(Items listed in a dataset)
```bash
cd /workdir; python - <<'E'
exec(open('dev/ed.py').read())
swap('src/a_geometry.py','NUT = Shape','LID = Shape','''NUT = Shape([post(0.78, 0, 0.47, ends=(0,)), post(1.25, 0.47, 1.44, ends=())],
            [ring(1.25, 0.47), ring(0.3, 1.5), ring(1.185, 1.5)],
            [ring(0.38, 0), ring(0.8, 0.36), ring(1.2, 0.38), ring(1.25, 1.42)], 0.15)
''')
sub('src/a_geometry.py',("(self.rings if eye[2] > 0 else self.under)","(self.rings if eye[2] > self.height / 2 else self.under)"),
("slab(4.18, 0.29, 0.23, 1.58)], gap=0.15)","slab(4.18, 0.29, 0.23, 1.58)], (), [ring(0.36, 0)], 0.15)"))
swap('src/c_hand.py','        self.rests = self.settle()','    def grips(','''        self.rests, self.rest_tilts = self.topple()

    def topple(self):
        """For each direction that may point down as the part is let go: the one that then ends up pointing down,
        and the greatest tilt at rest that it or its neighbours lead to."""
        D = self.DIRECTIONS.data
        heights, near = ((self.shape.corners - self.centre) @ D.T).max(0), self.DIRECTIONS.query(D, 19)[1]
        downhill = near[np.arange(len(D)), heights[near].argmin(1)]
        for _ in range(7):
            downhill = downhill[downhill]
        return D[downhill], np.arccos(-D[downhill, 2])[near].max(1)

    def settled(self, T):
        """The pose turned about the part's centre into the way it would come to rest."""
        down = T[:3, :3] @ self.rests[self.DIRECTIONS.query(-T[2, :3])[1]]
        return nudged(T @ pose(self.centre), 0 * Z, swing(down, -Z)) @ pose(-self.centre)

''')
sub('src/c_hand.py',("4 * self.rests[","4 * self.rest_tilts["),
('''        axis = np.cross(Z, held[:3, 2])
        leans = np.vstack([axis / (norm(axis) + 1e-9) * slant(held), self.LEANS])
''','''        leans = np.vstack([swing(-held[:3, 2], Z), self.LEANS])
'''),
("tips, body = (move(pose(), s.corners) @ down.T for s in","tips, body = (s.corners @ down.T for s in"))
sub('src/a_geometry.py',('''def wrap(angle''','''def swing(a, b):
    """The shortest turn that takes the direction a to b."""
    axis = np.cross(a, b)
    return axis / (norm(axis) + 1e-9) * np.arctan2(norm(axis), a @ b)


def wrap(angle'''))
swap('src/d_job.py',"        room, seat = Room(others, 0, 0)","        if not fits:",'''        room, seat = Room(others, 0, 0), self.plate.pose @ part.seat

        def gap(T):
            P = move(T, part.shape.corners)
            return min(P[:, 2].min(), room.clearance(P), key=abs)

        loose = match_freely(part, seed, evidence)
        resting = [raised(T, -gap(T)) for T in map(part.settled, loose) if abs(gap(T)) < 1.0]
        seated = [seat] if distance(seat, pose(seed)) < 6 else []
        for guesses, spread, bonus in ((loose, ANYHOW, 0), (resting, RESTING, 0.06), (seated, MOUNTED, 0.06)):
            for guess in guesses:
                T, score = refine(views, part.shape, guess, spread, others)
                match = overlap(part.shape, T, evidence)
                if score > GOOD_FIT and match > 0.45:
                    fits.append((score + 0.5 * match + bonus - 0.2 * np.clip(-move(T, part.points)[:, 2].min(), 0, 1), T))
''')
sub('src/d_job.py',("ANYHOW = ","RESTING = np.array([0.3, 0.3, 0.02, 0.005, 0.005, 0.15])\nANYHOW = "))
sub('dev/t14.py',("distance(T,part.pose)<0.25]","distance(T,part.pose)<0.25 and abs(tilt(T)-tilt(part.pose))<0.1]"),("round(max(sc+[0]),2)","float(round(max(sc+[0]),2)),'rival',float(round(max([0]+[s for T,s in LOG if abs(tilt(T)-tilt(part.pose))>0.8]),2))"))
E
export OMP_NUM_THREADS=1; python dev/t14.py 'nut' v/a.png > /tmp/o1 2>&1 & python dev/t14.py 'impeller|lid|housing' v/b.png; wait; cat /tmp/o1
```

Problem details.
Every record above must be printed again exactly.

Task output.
```bash
cd /workdir; python - <<'E'
exec(open('dev/ed.py').read())
swap('src/a_geometry.py','NUT = Shape','LID = Shape','''NUT = Shape([post(0.78, 0, 0.47, ends=(0,)), post(1.25, 0.47, 1.44, ends=())],
            [ring(1.25, 0.47), ring(0.3, 1.5), ring(1.185, 1.5)],
            [ring(0.38, 0), ring(0.8, 0.36), ring(1.2, 0.38), ring(1.25, 1.42)], 0.15)
''')
sub('src/a_geometry.py',("(self.rings if eye[2] > 0 else self.under)","(self.rings if eye[2] > self.height / 2 else self.under)"),
("slab(4.18, 0.29, 0.23, 1.58)], gap=0.15)","slab(4.18, 0.29, 0.23, 1.58)], (), [ring(0.36, 0)], 0.15)"))
swap('src/c_hand.py','        self.rests = self.settle()','    def grips(','''        self.rests, self.rest_tilts = self.topple()

    def topple(self):
        """For each direction that may point down as the part is let go: the one that then ends up pointing down,
        and the greatest tilt at rest that it or its neighbours lead to."""
        D = self.DIRECTIONS.data
        heights, near = ((self.shape.corners - self.centre) @ D.T).max(0), self.DIRECTIONS.query(D, 19)[1]
        downhill = near[np.arange(len(D)), heights[near].argmin(1)]
        for _ in range(7):
            downhill = downhill[downhill]
        return D[downhill], np.arccos(-D[downhill, 2])[near].max(1)

    def settled(self, T):
        """The pose turned about the part's centre into the way it would come to rest."""
        down = T[:3, :3] @ self.rests[self.DIRECTIONS.query(-T[2, :3])[1]]
        return nudged(T @ pose(self.centre), 0 * Z, swing(down, -Z)) @ pose(-self.centre)

''')
sub('src/c_hand.py',("4 * self.rests[","4 * self.rest_tilts["),
('''        axis = np.cross(Z, held[:3, 2])
        leans = np.vstack([axis / (norm(axis) + 1e-9) * slant(held), self.LEANS])
''','''        leans = np.vstack([swing(-held[:3, 2], Z), self.LEANS])
'''),
("tips, body = (move(pose(), s.corners) @ down.T for s in","tips, body = (s.corners @ down.T for s in"))
sub('src/a_geometry.py',('''def wrap(angle''','''def swing(a, b):
    """The shortest turn that takes the direction a to b."""
    axis = np.cross(a, b)
    return axis / (norm(axis) + 1e-9) * np.arctan2(norm(axis), a @ b)


def wrap(angle'''))
swap('src/d_job.py',"        room, seat = Room(others, 0, 0)","        if not fits:",'''        room, seat = Room(others, 0, 0), self.plate.pose @ part.seat

        def gap(T):
            P = move(T, part.shape.corners)
            return min(P[:, 2].min(), room.clearance(P), key=abs)

        loose = match_freely(part, seed, evidence)
        resting = [raised(T, -gap(T)) for T in map(part.settled, loose) if abs(gap(T)) < 1.0]
        seated = [seat] if distance(seat, pose(seed)) < 6 else []
        for guesses, spread, bonus in ((loose, ANYHOW, 0), (resting, RESTING, 0.06), (seated, MOUNTED, 0.06)):
            for guess in guesses:
                T, score = refine(views, part.shape, guess, spread, others)
                match = overlap(part.shape, T, evidence)
                if score > GOOD_FIT and match > 0.45:
                    fits.append((score + 0.5 * match + bonus - 0.2 * np.clip(-move(T, part.points)[:, 2].min(), 0, 1), T))
''')
sub('src/d_job.py',("ANYHOW = ","RESTING = np.array([0.3, 0.3, 0.02, 0.005, 0.005, 0.15])\nANYHOW = "))
sub('dev/t14.py',("distance(T,part.pose)<0.25]","distance(T,part.pose)<0.25 and abs(tilt(T)-tilt(part.pose))<0.1]"),("round(max(sc+[0]),2)","float(round(max(sc+[0]),2)),'rival',float(round(max([0]+[s for T,s in LOG if abs(tilt(T)-tilt(part.pose))>0.8]),2))"))
E
export OMP_NUM_THREADS=1; python dev/t14.py 'nut' v/a.png > /tmp/o1 2>&1 & python dev/t14.py 'impeller|lid|housing' v/b.png; wait; cat /tmp/o1
```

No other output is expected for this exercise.